Professor Christos Georgakis
Department of Chemical and Biological Engineering
Tufts University

 

When: Thursday, November 9, 2006
Time: 2:30 PM to 3:30 PM
Where: 1070 Duncan Hall

 

Abstract:

It is well known that the effectiveness of a chemical process is dependant both on its steady state and its dynamic characteristics. Traditional approaches address the issue in a sequential manner, by first designing the plant from the steady state point of view and addressing the dynamic characteristics and the controller design tasks after the plant is built. This often results in a substantially over-designed and sub-optimal plant with dynamic and control characteristics that are difficult to handle with simple single-input-single-output controllers.

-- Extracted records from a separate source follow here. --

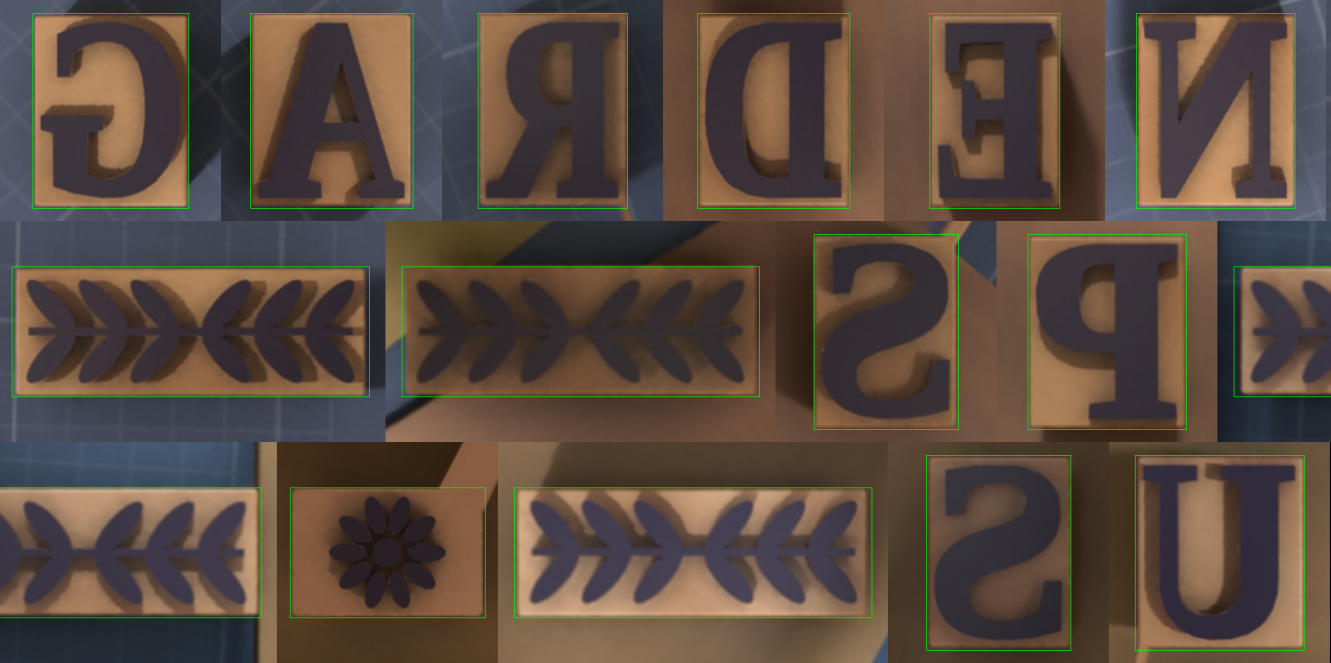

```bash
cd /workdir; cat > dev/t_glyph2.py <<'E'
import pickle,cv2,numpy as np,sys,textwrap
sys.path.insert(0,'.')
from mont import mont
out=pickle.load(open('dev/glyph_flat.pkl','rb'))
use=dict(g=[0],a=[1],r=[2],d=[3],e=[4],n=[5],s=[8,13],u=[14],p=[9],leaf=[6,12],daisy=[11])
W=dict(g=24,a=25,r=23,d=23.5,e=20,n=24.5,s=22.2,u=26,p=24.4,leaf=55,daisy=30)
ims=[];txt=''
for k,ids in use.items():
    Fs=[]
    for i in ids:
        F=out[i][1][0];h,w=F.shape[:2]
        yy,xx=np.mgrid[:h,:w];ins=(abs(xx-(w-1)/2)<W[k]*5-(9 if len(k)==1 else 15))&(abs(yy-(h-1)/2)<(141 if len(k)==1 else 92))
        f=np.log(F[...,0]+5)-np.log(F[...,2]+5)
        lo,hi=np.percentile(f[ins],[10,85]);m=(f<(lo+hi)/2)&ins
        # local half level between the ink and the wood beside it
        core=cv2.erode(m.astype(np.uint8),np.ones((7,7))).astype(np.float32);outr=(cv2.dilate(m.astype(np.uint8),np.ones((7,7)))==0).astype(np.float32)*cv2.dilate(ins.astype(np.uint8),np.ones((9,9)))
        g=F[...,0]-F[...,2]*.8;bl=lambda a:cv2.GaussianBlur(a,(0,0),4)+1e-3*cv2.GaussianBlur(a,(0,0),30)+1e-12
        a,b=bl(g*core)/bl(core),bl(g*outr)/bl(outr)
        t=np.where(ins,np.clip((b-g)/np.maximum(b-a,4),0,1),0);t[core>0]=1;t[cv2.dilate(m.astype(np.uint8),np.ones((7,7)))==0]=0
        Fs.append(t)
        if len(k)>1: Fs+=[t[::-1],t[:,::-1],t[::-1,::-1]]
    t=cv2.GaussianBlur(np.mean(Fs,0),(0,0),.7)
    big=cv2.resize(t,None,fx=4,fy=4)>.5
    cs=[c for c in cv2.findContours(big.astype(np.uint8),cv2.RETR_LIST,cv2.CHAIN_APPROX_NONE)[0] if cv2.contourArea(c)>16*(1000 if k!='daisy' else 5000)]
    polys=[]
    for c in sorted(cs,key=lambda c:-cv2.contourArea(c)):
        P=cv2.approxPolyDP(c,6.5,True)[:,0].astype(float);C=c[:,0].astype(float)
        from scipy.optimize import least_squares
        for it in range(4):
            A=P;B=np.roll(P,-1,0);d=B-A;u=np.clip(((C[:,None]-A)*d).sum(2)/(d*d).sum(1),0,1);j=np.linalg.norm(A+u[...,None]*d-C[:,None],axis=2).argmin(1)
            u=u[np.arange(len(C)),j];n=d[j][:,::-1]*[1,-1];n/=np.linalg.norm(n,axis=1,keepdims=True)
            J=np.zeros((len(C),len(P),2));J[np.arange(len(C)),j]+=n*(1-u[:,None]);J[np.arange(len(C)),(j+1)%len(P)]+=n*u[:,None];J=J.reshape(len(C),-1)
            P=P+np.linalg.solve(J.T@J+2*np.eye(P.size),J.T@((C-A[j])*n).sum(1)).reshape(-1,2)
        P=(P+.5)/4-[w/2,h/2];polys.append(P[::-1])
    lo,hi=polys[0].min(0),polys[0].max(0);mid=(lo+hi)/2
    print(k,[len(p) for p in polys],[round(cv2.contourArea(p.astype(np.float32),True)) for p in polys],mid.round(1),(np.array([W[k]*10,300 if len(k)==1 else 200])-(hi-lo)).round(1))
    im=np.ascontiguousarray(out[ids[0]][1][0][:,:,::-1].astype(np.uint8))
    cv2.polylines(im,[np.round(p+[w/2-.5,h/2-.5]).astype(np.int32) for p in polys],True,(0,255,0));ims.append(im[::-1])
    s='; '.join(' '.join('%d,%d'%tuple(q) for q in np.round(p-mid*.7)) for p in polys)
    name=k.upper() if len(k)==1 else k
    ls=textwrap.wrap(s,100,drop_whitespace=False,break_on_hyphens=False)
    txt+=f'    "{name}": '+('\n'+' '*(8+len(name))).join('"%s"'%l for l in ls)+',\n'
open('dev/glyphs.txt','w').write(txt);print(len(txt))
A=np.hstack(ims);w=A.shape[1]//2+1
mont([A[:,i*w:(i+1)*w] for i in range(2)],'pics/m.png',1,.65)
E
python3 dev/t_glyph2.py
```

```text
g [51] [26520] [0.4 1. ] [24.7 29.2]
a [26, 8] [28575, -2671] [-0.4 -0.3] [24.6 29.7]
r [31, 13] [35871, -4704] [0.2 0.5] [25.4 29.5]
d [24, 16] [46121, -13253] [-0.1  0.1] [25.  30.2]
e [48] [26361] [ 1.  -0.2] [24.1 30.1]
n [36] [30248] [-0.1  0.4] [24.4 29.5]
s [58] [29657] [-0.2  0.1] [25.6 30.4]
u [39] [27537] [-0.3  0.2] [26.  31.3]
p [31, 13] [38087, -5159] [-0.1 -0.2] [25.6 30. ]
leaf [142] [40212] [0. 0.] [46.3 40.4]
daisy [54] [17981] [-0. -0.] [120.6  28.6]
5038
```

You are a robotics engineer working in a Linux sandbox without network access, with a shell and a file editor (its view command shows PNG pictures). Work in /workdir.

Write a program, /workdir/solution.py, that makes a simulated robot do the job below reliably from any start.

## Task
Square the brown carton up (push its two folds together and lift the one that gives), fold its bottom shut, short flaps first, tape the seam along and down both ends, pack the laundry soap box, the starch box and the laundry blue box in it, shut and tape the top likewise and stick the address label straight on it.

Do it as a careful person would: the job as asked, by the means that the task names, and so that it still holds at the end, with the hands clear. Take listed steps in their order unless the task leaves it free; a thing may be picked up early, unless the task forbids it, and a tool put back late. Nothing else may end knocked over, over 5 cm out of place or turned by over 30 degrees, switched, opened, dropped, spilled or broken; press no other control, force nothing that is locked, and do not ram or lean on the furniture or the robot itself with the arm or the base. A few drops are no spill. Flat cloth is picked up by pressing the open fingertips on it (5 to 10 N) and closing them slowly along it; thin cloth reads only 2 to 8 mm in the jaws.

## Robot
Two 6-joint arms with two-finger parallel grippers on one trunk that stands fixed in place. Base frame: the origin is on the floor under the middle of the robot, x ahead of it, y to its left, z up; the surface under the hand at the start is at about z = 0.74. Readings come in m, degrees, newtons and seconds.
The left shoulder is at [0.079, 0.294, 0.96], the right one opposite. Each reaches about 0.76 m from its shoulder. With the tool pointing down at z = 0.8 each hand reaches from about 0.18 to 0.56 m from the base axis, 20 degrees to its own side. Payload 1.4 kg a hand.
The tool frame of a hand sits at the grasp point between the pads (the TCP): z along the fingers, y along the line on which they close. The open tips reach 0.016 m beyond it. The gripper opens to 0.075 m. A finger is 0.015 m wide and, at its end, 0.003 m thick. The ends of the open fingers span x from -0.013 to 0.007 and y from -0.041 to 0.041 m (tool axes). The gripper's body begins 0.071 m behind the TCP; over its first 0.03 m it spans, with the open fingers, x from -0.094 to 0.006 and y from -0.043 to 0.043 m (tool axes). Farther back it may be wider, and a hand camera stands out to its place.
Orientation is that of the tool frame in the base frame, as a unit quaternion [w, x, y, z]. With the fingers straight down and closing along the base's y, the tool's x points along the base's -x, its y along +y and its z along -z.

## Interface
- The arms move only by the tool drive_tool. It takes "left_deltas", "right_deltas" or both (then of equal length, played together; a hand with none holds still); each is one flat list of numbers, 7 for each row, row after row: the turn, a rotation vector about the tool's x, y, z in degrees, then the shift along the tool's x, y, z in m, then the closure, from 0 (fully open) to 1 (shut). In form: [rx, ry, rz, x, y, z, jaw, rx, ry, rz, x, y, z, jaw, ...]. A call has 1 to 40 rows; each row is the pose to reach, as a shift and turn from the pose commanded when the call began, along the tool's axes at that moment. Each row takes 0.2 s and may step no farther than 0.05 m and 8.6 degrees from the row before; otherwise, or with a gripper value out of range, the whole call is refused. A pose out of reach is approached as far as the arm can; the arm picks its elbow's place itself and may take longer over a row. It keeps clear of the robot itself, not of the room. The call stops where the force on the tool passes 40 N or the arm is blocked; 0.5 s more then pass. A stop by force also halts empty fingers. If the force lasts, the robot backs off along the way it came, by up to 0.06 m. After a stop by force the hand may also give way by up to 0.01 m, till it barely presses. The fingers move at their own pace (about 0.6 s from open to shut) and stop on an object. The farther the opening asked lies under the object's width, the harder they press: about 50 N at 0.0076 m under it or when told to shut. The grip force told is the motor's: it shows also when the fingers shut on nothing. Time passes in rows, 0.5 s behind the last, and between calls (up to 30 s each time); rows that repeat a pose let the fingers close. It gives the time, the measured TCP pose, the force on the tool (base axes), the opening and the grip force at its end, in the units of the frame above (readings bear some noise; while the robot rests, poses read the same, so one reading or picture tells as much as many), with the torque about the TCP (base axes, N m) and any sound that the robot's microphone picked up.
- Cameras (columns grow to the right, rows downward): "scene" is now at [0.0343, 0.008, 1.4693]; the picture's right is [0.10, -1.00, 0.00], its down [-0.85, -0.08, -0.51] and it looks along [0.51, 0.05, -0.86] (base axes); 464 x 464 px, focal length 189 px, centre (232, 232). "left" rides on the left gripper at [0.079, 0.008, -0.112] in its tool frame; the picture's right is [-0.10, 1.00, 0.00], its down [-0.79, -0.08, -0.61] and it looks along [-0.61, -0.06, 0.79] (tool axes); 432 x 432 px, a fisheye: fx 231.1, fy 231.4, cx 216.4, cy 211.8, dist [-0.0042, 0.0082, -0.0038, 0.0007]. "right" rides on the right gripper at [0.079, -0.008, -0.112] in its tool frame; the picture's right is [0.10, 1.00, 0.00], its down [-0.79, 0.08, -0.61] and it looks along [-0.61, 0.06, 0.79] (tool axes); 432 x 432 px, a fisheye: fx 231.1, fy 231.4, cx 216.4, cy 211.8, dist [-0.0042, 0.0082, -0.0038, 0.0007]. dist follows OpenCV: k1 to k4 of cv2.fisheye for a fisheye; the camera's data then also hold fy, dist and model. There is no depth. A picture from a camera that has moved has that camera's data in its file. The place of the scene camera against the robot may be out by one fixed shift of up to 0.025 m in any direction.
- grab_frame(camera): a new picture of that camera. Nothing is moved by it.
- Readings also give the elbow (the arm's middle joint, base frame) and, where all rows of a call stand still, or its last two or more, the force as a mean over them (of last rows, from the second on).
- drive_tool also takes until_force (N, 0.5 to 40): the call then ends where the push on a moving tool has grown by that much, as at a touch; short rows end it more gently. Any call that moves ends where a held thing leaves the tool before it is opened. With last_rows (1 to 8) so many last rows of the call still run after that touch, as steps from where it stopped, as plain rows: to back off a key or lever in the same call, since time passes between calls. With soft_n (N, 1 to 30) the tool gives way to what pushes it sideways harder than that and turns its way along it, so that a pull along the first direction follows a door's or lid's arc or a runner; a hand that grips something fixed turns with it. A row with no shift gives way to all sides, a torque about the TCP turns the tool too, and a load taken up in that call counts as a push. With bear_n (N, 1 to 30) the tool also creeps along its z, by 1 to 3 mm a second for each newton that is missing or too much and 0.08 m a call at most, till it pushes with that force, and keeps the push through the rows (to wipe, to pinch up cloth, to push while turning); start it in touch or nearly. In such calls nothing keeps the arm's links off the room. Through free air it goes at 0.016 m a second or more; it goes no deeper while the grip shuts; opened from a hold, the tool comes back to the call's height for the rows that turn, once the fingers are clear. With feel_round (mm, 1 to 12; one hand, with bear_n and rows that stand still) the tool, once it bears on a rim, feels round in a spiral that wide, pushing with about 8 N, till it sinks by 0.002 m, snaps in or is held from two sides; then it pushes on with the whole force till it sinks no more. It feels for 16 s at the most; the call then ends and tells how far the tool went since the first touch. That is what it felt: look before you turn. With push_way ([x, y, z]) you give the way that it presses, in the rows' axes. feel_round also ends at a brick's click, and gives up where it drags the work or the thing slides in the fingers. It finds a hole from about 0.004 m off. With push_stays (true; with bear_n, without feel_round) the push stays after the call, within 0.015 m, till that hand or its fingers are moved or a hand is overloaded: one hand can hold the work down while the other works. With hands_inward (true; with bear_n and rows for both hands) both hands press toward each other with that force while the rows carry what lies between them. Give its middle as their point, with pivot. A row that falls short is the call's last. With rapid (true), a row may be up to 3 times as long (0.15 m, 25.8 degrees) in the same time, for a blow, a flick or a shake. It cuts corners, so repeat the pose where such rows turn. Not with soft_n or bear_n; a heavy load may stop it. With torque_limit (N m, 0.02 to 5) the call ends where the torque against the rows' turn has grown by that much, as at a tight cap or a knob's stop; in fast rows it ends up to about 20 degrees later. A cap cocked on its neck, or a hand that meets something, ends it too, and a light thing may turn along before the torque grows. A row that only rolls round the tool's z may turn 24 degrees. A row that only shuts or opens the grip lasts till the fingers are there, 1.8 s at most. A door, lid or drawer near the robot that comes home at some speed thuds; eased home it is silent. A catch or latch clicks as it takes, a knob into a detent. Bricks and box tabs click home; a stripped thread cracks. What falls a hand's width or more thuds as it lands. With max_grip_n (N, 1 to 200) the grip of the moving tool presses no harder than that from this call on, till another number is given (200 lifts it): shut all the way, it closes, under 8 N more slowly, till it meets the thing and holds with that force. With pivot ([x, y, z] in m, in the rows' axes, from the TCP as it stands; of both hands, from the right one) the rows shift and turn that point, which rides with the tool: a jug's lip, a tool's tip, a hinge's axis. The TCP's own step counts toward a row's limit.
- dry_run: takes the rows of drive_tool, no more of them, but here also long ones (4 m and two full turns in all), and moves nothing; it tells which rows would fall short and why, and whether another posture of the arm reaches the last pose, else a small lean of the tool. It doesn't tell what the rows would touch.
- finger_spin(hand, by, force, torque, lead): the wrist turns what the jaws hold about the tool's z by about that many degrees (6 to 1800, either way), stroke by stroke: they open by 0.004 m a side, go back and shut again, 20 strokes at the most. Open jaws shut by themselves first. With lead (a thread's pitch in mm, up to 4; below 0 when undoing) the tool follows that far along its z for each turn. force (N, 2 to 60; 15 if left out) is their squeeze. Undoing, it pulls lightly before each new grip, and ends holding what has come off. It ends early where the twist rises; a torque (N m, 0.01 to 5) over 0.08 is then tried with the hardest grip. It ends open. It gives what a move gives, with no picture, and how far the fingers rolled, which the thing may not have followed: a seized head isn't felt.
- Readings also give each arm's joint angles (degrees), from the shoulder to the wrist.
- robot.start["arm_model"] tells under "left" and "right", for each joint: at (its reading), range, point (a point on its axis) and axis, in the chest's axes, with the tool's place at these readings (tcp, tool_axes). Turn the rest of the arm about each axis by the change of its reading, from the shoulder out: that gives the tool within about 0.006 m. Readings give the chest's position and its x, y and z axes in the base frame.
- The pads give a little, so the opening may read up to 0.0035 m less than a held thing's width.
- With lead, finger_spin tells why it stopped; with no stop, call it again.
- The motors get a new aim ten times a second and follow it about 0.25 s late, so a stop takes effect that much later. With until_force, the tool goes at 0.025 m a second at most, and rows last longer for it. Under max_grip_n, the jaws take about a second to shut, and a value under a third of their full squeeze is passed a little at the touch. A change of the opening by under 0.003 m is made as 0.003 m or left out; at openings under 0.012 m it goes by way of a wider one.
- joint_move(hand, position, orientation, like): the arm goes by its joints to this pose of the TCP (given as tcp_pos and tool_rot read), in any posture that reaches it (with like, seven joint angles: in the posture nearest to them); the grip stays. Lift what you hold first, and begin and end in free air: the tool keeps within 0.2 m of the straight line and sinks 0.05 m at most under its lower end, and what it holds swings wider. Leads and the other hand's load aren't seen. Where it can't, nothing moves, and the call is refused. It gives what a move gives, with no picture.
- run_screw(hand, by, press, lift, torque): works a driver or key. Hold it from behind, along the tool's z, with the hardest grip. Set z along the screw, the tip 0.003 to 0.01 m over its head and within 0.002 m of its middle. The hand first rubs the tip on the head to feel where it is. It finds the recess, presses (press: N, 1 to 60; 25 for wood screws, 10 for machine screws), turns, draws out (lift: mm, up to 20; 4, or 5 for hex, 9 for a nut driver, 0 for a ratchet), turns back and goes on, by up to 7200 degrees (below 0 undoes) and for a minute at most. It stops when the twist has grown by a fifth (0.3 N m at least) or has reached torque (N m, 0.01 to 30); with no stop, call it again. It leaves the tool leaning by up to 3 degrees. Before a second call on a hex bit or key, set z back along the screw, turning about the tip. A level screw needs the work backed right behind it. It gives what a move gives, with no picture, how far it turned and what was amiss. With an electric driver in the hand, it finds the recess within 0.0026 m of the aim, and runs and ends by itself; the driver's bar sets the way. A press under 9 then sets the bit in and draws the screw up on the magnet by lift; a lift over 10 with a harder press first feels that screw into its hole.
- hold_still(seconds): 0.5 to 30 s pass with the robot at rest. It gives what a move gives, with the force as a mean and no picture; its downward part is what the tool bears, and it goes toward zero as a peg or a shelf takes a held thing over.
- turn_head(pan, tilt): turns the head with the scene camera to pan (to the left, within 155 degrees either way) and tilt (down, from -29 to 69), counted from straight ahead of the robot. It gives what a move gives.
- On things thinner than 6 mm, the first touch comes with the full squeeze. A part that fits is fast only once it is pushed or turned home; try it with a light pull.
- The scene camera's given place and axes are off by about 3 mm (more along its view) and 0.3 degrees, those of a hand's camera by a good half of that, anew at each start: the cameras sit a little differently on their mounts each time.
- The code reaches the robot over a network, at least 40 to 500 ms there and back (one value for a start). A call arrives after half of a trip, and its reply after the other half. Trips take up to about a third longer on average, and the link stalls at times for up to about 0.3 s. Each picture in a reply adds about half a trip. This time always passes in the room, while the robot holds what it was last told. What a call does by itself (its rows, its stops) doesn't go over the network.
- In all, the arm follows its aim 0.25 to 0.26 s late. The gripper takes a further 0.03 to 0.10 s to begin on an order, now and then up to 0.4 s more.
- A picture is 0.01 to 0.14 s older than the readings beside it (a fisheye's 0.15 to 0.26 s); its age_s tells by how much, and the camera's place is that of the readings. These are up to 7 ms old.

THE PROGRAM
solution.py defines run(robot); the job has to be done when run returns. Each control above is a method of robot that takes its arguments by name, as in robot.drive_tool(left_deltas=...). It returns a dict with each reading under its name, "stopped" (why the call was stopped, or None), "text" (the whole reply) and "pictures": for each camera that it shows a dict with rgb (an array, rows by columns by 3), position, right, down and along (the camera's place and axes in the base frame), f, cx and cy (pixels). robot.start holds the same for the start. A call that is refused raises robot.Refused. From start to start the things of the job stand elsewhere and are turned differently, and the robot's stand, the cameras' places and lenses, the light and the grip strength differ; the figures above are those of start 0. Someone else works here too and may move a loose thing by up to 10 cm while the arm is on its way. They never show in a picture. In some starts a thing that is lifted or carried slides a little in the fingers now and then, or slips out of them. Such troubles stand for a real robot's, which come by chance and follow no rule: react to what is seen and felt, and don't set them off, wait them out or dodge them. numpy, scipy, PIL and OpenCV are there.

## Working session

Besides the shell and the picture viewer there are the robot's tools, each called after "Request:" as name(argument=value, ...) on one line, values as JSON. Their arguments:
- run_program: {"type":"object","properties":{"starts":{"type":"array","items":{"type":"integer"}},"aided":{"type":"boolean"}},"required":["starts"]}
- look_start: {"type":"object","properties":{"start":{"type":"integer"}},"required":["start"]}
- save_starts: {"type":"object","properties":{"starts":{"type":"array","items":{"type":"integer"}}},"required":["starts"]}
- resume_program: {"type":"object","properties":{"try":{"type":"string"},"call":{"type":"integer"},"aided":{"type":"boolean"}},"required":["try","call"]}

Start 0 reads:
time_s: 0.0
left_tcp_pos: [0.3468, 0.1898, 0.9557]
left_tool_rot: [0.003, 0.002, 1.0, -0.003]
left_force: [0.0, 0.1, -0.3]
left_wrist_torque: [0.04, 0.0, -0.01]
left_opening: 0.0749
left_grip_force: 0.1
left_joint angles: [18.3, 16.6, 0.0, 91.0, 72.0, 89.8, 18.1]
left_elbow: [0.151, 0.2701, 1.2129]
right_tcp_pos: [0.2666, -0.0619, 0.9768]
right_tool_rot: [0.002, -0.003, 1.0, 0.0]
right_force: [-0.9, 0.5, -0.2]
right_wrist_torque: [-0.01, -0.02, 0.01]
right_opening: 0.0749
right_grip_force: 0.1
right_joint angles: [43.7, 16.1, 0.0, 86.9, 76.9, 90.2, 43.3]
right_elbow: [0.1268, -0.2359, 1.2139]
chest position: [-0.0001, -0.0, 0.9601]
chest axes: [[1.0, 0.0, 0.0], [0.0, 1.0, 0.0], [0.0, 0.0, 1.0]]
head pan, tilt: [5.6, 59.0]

Efforts to build more optimal and less polluting processes have resulted in the introduction of a substantial number of heat integration schemes and a large number of recycle streams, making the process more complex than before by several orders of magnitude. Such processes are very difficult to operate or are totally inoperable, unless their dynamic and control characteristics are examined very early in the design phase. The need to examine the interaction between process design and control has recently started to be recognized in the literature.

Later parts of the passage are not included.